Crescent Energy Company will acquire Vital Energy in an all-stock transaction valued at approximately $3.1 billion, inclusive of Vital's net debt. The deal will establish Crescent as a top 10 independent energy company and increase its non-core divestiture pipeline to $1 billion. The acquired assets will be managed within Crescent's consistent strategy focused on free cash flow and returns. The transaction is expected to deliver immediate and sustainable value for shareholders.
Crescent Energy Company (NYSE: CRGY) has announced its intention to acquire Vital Energy, Inc. (NYSE: VTLE) in an all-stock transaction valued at approximately $3.1 billion, inclusive of Vital's net debt. The acquisition will establish Crescent as a top 10 independent energy company and significantly enhance its non-core divestiture pipeline to $1 billion. The transaction is expected to deliver immediate and sustainable value for shareholders.
Under the terms of the Merger Agreement, Vital shareholders will receive 1.9062 shares of Crescent Class A common stock for each share of Vital common stock, representing a 5% premium to the 30-day volume weighted average price (VWAP) exchange ratio and a 15% premium to Vital’s 30-day VWAP as of August 22, 2025. Following the consummation of the Transaction, Crescent shareholders will own approximately 77% of the combined company and Vital shareholders will own approximately 23% of the combined company, on a fully diluted basis.

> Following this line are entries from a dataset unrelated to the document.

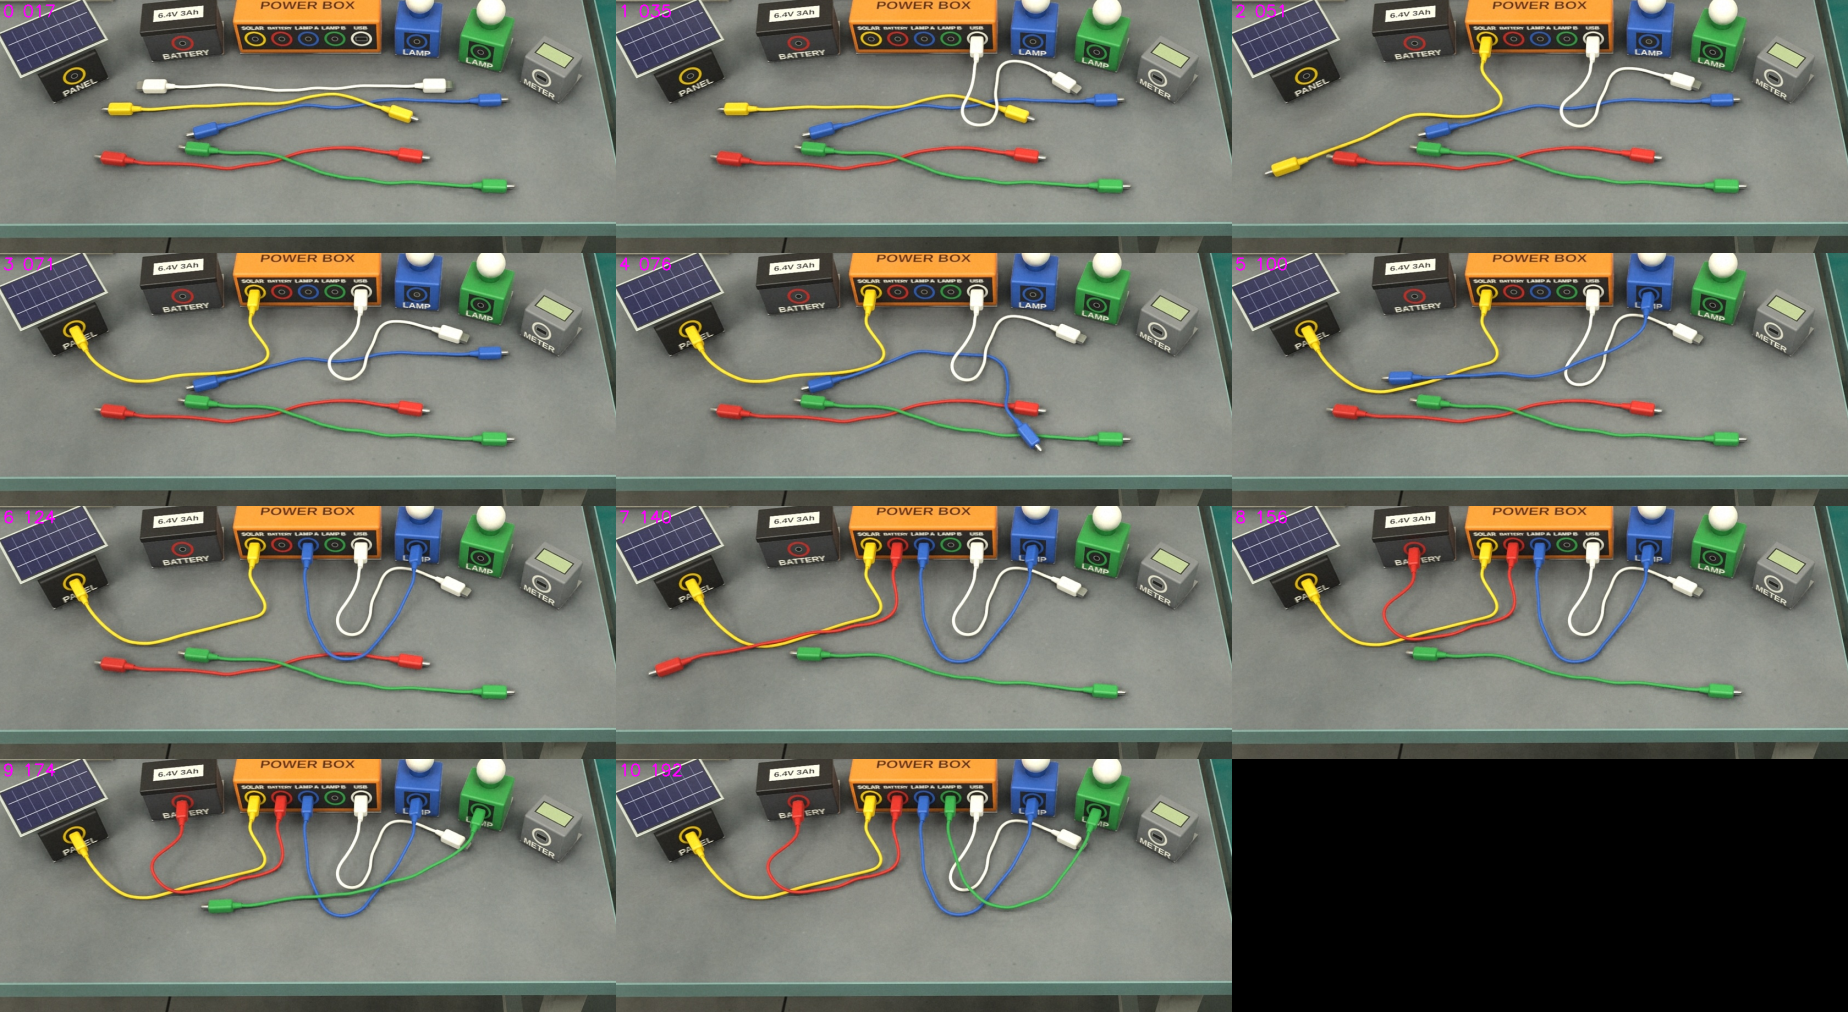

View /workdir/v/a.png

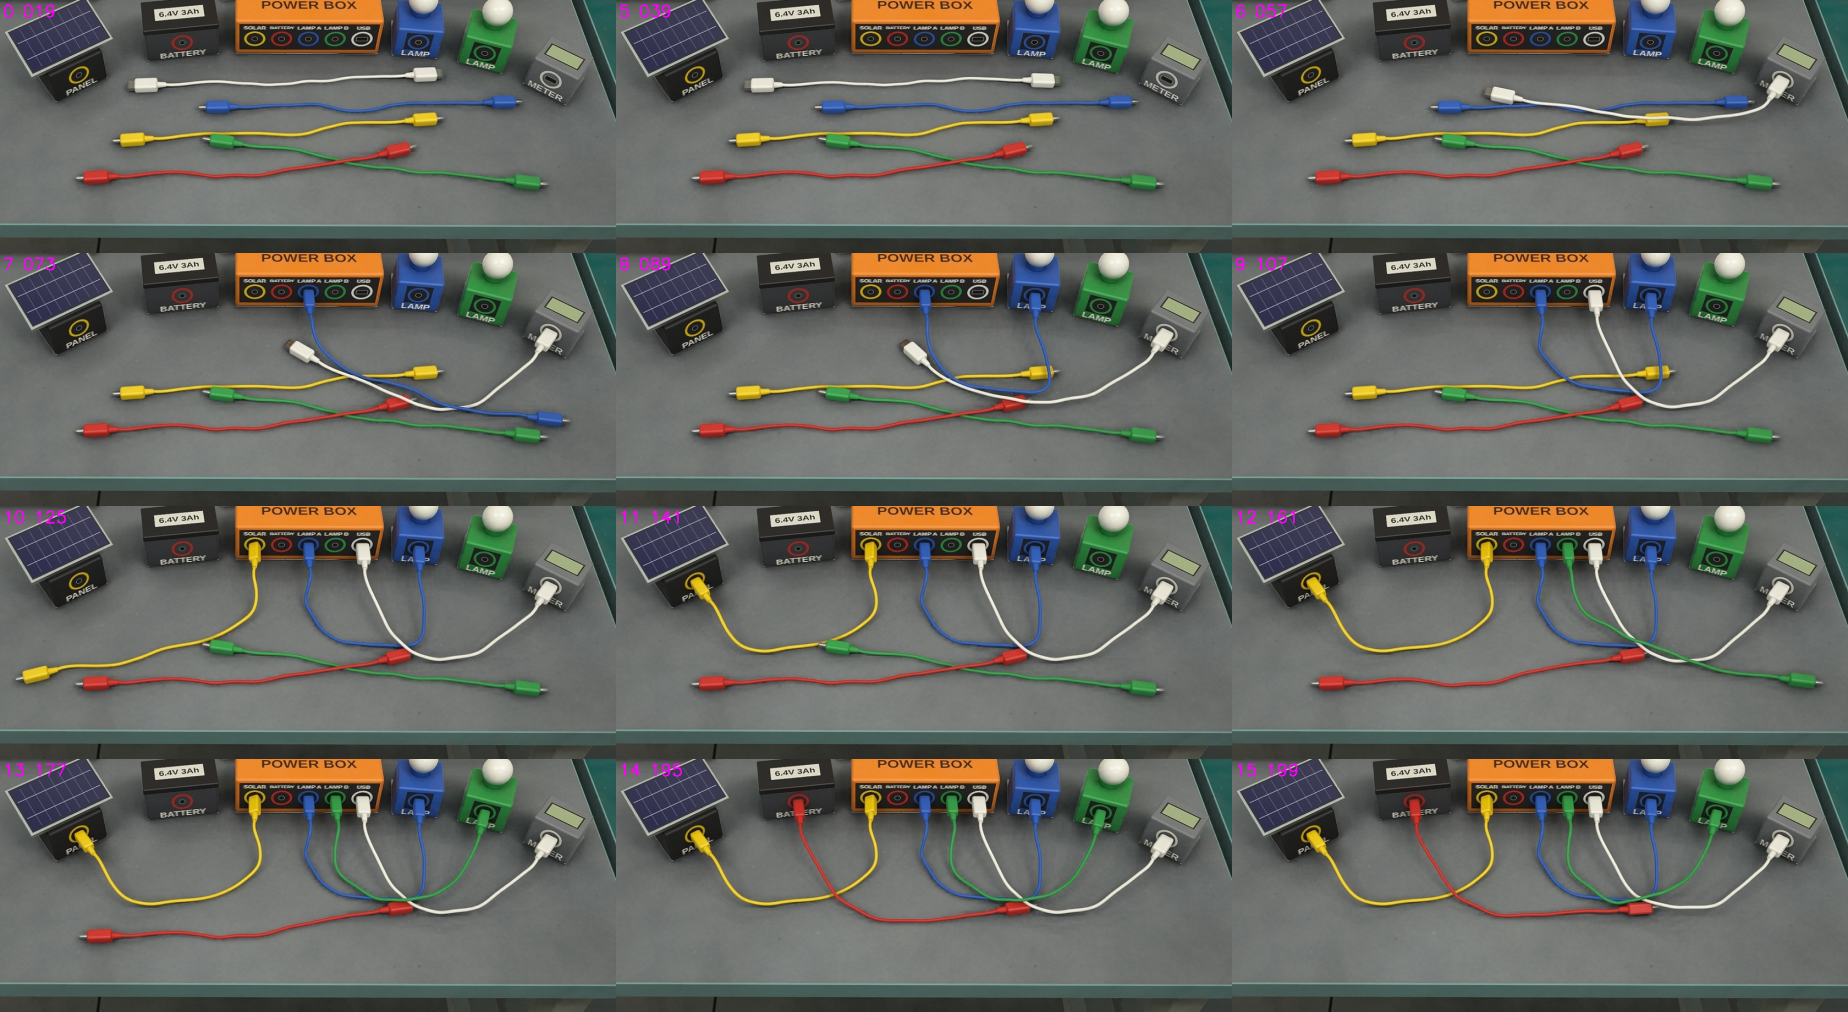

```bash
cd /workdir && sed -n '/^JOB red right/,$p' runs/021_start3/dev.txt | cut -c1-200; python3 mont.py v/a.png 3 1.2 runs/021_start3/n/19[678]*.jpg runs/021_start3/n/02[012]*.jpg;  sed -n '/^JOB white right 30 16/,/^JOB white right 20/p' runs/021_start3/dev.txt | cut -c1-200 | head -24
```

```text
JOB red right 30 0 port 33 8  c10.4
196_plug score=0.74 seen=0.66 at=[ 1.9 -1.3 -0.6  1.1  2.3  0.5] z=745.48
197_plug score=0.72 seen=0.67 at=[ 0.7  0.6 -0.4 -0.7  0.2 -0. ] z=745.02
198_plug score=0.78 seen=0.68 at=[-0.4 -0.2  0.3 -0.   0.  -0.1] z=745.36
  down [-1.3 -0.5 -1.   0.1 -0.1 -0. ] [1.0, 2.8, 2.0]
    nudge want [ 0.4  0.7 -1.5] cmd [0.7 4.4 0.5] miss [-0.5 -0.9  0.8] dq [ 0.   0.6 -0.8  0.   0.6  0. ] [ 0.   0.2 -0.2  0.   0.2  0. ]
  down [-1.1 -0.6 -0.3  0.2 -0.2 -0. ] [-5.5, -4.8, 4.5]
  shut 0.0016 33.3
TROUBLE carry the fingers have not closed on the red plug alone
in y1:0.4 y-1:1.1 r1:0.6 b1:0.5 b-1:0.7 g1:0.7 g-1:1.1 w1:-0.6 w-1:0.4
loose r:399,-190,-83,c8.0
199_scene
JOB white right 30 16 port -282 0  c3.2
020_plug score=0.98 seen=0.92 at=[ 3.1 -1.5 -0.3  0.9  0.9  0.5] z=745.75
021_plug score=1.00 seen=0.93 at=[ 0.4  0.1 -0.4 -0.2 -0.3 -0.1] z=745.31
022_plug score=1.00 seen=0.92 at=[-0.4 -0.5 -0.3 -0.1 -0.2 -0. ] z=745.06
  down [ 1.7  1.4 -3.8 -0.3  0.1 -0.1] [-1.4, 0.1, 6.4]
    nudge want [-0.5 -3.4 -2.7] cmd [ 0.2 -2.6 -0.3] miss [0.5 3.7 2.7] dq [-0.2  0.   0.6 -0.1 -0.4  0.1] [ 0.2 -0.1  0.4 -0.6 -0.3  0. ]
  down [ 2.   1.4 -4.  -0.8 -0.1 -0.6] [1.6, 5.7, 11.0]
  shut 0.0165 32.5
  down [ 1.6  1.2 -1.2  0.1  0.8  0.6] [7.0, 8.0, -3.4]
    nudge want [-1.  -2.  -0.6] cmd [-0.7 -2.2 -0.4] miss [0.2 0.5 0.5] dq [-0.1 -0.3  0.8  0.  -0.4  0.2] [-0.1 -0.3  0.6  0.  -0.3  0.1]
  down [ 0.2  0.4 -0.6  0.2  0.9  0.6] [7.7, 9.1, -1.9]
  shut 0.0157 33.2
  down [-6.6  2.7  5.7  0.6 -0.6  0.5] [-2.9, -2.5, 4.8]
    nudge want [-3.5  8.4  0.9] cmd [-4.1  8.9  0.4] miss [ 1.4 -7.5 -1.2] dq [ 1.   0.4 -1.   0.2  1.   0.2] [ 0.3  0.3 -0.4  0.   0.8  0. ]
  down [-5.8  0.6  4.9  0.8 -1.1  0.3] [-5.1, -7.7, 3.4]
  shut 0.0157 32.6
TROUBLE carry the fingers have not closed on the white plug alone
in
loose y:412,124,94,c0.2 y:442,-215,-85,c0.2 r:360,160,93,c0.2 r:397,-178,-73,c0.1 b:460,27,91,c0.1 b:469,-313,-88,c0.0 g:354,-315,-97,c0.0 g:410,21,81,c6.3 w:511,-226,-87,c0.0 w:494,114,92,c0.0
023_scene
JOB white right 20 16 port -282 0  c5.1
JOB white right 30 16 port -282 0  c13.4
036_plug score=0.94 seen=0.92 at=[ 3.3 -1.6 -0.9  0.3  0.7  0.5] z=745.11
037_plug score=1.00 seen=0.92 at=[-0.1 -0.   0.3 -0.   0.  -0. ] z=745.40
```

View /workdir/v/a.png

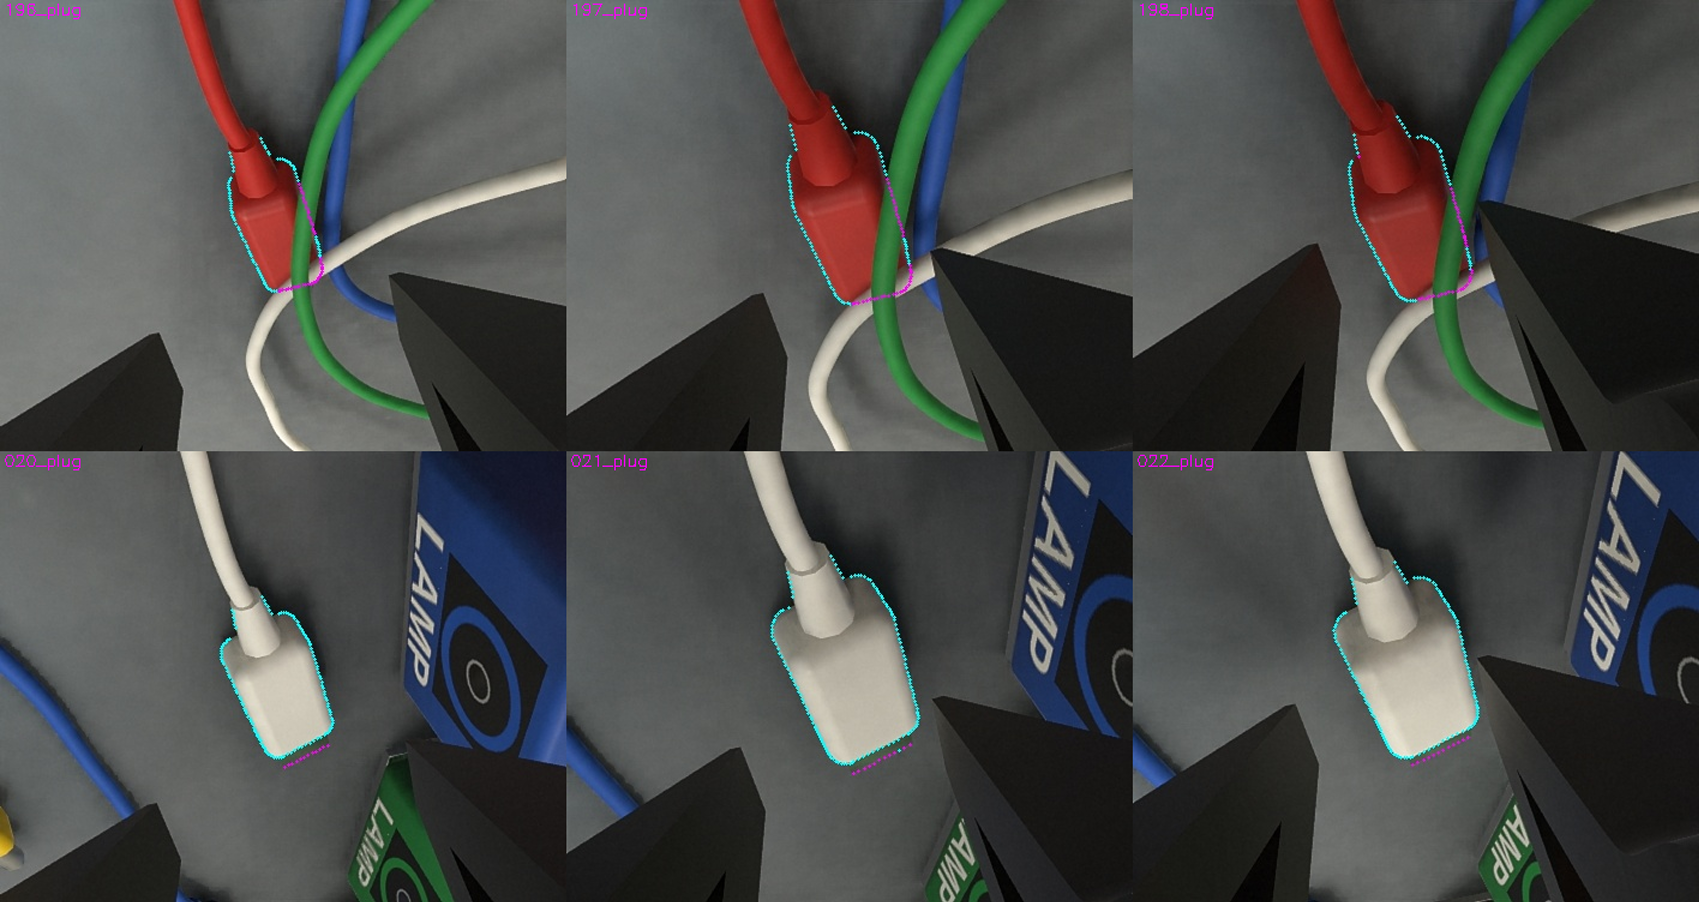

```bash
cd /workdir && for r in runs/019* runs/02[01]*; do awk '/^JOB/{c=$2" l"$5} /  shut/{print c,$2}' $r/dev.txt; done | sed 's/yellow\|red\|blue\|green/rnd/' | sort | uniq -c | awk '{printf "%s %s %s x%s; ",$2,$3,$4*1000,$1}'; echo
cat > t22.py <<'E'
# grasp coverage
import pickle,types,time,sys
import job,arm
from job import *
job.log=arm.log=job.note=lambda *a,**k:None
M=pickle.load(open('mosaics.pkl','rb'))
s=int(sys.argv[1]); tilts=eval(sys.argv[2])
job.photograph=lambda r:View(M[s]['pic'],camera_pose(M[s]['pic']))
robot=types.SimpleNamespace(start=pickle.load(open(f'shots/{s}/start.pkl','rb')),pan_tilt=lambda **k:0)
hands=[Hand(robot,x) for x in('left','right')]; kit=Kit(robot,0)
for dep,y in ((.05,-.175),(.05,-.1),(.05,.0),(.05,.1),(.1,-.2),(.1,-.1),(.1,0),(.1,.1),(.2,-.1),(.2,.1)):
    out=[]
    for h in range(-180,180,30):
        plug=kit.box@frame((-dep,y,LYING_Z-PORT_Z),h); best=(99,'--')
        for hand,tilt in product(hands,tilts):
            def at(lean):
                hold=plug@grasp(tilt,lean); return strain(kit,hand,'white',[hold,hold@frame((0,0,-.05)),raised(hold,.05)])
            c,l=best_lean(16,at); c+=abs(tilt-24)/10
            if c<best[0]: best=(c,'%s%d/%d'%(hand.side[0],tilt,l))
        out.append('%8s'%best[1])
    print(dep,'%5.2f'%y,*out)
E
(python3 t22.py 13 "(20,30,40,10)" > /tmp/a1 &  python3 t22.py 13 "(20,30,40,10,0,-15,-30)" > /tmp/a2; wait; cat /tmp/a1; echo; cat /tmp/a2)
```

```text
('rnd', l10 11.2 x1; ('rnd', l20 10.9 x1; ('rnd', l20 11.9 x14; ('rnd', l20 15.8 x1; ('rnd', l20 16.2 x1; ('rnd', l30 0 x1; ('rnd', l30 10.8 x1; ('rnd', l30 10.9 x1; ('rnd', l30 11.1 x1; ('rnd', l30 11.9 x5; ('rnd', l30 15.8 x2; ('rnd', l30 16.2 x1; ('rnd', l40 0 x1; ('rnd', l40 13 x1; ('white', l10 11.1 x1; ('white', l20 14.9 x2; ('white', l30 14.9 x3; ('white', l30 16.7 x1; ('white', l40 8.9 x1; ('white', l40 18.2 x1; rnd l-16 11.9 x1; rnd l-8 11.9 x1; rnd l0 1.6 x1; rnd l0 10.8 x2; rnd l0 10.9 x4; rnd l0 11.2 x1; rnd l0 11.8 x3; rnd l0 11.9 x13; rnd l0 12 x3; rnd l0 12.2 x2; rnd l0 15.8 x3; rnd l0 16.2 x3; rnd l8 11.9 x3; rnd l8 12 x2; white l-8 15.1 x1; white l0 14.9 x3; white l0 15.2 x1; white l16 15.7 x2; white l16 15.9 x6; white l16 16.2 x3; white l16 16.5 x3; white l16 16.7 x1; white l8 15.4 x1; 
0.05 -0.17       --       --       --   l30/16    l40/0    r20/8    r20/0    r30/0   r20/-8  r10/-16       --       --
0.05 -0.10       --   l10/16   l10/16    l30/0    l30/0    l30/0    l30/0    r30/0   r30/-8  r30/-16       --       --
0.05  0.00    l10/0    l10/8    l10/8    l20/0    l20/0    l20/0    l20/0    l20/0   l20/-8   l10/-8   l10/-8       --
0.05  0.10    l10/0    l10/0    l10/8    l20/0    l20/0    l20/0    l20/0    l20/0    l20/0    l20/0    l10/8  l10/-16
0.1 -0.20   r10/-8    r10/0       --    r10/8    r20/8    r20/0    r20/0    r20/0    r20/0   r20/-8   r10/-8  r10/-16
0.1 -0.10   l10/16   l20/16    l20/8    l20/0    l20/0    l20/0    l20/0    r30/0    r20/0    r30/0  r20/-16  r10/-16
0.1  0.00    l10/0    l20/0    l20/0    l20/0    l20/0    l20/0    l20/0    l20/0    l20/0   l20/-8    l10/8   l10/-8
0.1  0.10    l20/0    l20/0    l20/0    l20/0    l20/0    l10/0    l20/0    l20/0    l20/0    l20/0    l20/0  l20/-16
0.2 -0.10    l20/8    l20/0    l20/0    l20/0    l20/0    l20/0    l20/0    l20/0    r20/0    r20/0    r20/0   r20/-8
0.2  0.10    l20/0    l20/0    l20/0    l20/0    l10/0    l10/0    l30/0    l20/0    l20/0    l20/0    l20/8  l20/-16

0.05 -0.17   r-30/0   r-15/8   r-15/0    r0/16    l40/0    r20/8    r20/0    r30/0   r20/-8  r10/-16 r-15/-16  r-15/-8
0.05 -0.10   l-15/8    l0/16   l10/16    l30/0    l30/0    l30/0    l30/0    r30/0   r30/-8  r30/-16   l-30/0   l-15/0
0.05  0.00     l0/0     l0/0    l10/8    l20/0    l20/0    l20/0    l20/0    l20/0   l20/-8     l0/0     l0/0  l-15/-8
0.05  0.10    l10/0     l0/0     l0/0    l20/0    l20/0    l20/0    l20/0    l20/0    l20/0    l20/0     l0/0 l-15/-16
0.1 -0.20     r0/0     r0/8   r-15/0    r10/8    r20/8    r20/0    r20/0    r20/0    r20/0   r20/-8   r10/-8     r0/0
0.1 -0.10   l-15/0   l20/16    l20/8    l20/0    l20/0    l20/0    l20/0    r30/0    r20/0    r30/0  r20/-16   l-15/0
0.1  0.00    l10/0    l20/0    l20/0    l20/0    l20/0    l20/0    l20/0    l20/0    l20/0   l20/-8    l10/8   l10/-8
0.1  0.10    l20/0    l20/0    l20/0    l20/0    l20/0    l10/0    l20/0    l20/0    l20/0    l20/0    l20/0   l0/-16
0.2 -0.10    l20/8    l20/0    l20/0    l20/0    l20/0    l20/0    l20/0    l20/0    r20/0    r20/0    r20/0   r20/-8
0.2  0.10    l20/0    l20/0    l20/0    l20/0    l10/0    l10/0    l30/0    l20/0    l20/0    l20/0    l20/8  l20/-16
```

The acquisition will align Crescent’s assets with its consistent strategy focused on free cash flow and returns. Crescent plans to implement a lower activity, higher free cash flow business plan, which will improve investor returns and support a peer-leading dividend. The combined company will have a larger asset base with more capital allocation flexibility across a vast development inventory.
Crescent CEO David Rockecharlie stated, "This combination represents compelling value for all shareholders, with attractive acquisition returns and significant accretion across all key financial metrics. We’ve always had a free cash flow focused strategy, and our model applied to these assets creates sustainable value for all shareholders. With this acquisition and our $1 billion non-core divestiture pipeline, we are better positioned than ever before. Crescent will have more focus, more scale and more potential to deliver long-term value to shareholders."
Vital CEO Jason Pigott added, "Today’s announcement recognizes the value we have created at Vital Energy. Our combination with Crescent Energy will create a premier, scaled, mid-cap operator with significant efficiencies across a larger asset base. The combined businesses will have more capital allocation flexibility across a vast development inventory and the ability to immediately transfer best operating practices across basins. Strong free cash flow generation will maintain a premier balance sheet and drive sustainable capital returns to shareholders. We are confident that this deal is the right move for Vital shareholders, and it recognizes the hard work and dedication of all Vital employees over the last six years."
The Transaction has been unanimously approved by the boards of directors of both companies and is subject to customary closing conditions, including approvals by shareholders of Crescent and Vital and typical regulatory agencies. The Transaction is targeted to close by year-end 2025.